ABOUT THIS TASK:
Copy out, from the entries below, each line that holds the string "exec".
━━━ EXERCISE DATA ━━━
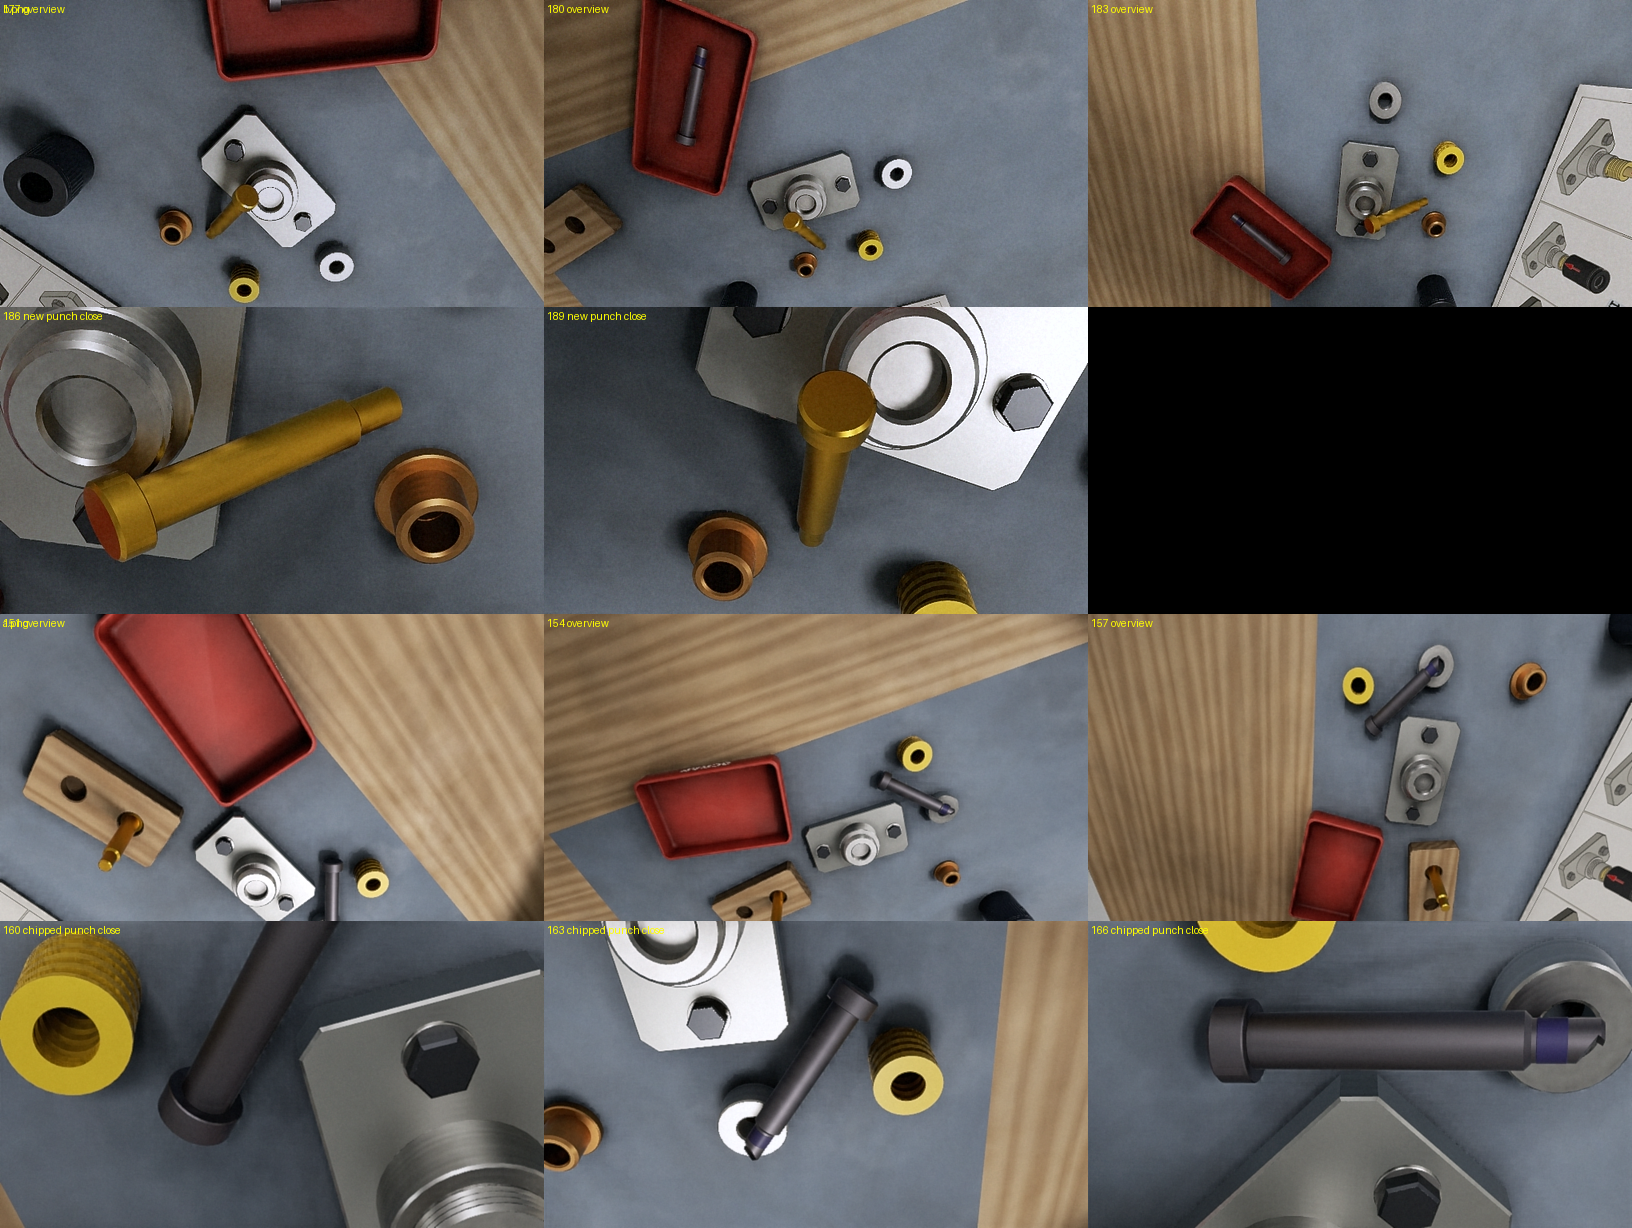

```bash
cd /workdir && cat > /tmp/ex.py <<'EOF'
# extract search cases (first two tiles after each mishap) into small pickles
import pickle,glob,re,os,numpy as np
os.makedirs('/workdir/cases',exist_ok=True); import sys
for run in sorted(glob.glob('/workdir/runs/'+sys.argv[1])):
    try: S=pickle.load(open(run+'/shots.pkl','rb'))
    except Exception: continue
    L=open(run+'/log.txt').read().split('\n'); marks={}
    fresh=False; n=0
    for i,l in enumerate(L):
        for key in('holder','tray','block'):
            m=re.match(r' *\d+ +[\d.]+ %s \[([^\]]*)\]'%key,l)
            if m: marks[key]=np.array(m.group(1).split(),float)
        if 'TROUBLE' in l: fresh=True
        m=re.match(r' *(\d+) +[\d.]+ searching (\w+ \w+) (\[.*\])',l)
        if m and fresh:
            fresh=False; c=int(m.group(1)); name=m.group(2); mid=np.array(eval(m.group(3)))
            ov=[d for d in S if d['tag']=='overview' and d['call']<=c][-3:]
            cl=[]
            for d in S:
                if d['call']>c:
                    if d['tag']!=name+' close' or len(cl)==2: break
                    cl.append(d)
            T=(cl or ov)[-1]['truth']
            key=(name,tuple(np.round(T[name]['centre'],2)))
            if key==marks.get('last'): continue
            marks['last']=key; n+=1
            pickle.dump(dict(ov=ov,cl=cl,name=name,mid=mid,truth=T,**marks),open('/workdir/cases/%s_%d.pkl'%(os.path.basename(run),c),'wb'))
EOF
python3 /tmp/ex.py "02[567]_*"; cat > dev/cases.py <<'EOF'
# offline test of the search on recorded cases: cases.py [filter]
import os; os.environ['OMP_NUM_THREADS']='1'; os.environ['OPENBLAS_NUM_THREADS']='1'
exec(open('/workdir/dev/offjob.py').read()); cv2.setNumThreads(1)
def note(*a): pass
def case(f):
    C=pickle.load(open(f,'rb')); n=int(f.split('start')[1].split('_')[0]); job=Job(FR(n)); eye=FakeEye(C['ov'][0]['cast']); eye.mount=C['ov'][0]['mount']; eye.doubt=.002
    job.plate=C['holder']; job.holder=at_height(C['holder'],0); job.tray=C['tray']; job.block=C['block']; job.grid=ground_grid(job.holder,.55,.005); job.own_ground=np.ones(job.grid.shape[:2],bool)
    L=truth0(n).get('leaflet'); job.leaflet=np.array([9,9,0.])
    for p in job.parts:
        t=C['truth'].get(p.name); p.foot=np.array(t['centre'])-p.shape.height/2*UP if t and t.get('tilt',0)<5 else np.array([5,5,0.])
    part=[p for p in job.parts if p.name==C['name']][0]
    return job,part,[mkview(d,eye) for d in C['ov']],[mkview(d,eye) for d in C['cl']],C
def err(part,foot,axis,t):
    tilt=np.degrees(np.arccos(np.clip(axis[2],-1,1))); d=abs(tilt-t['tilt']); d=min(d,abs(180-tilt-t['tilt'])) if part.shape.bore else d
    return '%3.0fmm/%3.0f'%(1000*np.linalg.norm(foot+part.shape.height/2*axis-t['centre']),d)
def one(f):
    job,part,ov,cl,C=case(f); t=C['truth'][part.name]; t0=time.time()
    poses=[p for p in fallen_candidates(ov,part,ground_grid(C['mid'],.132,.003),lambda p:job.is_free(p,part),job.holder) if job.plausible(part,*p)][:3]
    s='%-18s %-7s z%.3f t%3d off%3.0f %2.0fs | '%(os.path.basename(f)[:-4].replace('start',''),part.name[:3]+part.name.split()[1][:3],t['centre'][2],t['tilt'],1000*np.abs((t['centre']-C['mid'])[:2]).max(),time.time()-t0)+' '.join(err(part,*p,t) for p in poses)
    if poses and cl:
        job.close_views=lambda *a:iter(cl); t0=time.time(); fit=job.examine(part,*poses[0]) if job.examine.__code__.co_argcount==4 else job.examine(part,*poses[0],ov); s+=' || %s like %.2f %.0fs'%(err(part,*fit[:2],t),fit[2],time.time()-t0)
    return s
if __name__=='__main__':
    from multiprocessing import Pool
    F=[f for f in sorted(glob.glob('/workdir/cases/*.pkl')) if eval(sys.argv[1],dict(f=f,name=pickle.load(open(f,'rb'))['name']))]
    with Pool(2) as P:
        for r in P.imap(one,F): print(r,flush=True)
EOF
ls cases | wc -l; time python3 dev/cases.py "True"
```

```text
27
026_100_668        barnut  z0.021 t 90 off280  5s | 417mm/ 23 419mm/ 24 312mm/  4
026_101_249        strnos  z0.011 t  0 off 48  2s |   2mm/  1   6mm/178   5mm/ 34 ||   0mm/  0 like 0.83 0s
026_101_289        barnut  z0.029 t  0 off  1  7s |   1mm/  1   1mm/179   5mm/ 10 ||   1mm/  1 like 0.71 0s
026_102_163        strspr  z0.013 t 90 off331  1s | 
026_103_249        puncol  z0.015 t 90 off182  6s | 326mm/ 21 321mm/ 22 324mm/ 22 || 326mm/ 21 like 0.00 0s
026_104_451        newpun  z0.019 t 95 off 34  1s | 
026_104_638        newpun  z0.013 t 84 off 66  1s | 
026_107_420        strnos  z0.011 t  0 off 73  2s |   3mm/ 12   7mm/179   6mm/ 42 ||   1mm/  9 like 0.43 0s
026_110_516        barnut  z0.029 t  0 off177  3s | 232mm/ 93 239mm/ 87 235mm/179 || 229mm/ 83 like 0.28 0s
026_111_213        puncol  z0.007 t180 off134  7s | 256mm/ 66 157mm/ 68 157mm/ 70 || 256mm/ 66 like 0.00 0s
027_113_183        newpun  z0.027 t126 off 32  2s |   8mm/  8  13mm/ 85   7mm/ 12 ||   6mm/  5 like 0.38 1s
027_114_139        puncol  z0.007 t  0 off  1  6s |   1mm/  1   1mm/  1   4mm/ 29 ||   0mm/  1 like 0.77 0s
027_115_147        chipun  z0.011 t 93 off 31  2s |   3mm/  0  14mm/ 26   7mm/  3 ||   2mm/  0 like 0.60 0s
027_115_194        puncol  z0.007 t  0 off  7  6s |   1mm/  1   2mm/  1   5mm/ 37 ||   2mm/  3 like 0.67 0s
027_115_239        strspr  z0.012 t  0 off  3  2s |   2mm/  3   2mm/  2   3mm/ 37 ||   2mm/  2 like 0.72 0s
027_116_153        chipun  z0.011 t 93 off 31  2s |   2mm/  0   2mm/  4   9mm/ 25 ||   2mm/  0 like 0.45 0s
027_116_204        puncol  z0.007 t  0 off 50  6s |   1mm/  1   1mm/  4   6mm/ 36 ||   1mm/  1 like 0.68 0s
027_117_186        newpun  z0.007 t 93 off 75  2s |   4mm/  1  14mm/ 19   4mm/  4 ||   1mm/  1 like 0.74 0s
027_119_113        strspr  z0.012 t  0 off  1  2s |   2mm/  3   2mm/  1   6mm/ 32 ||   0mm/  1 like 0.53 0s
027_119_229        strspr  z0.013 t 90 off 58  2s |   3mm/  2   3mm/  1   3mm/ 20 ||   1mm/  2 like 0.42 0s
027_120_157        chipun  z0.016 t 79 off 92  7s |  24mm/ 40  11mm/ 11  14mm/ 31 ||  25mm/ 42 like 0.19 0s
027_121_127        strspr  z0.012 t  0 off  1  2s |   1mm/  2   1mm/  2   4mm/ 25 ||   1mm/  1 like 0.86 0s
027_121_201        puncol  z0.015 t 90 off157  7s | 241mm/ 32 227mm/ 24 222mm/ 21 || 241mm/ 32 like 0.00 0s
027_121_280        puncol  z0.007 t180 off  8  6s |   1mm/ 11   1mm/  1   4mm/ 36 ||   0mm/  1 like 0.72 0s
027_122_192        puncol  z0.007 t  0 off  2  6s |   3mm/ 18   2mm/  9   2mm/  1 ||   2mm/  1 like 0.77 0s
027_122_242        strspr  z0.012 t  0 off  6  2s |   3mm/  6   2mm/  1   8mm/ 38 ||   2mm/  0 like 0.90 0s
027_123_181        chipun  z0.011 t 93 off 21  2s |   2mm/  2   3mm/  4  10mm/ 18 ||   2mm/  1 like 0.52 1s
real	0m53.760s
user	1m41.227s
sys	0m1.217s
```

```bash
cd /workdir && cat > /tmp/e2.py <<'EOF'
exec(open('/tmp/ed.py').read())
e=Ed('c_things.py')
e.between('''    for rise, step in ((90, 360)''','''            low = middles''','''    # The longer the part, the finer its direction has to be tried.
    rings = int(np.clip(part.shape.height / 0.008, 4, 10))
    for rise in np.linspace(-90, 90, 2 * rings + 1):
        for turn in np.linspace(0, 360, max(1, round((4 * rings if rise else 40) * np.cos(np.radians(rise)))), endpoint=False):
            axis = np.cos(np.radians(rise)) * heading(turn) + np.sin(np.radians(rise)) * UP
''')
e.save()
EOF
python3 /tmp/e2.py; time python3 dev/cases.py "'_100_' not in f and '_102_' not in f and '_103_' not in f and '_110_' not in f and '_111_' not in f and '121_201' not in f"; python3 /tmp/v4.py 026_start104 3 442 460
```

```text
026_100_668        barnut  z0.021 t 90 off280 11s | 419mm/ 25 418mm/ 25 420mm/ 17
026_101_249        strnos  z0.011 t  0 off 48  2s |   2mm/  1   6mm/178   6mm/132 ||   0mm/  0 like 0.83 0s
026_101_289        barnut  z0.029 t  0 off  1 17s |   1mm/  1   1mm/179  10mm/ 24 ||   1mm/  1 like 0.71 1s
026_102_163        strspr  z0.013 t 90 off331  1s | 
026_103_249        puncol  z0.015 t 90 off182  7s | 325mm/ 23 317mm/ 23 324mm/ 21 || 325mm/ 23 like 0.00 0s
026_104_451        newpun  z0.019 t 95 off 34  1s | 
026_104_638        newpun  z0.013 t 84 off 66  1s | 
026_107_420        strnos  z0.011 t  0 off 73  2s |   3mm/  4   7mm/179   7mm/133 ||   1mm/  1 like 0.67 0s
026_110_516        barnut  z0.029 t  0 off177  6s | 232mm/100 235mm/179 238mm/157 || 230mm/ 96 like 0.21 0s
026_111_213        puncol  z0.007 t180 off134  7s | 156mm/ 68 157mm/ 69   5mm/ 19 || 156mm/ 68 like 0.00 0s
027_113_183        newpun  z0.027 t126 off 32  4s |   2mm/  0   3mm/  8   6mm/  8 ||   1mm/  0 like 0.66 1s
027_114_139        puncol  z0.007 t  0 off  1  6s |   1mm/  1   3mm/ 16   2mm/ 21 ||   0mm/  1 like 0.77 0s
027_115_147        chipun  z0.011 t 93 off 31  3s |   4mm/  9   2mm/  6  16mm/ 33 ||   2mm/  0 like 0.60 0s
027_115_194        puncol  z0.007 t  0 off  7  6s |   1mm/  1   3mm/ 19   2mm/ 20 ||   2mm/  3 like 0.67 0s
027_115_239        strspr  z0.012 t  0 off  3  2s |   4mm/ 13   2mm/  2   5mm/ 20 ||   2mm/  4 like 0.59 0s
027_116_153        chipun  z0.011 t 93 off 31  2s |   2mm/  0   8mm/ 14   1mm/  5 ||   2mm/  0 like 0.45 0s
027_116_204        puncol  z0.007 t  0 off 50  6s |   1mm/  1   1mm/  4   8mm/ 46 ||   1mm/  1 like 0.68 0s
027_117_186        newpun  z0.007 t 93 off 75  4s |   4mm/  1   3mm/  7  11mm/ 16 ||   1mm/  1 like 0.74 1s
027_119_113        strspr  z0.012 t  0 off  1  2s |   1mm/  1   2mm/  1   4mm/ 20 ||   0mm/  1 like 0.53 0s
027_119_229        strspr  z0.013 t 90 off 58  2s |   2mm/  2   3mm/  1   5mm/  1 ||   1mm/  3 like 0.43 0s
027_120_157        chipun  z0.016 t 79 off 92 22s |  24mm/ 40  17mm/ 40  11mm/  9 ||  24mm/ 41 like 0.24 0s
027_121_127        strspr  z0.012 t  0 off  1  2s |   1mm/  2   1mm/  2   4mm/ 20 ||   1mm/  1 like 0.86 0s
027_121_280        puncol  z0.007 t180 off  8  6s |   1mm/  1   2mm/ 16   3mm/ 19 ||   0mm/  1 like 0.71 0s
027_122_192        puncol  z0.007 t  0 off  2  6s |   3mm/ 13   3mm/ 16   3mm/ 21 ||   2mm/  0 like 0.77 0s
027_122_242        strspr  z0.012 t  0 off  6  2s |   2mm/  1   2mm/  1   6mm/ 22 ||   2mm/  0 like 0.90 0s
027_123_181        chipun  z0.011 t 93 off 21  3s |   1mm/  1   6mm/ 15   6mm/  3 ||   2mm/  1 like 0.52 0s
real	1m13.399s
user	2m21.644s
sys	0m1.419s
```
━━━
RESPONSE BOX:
exec(open('/workdir/dev/offjob.py').read()); cv2.setNumThreads(1)
exec(open('/tmp/ed.py').read())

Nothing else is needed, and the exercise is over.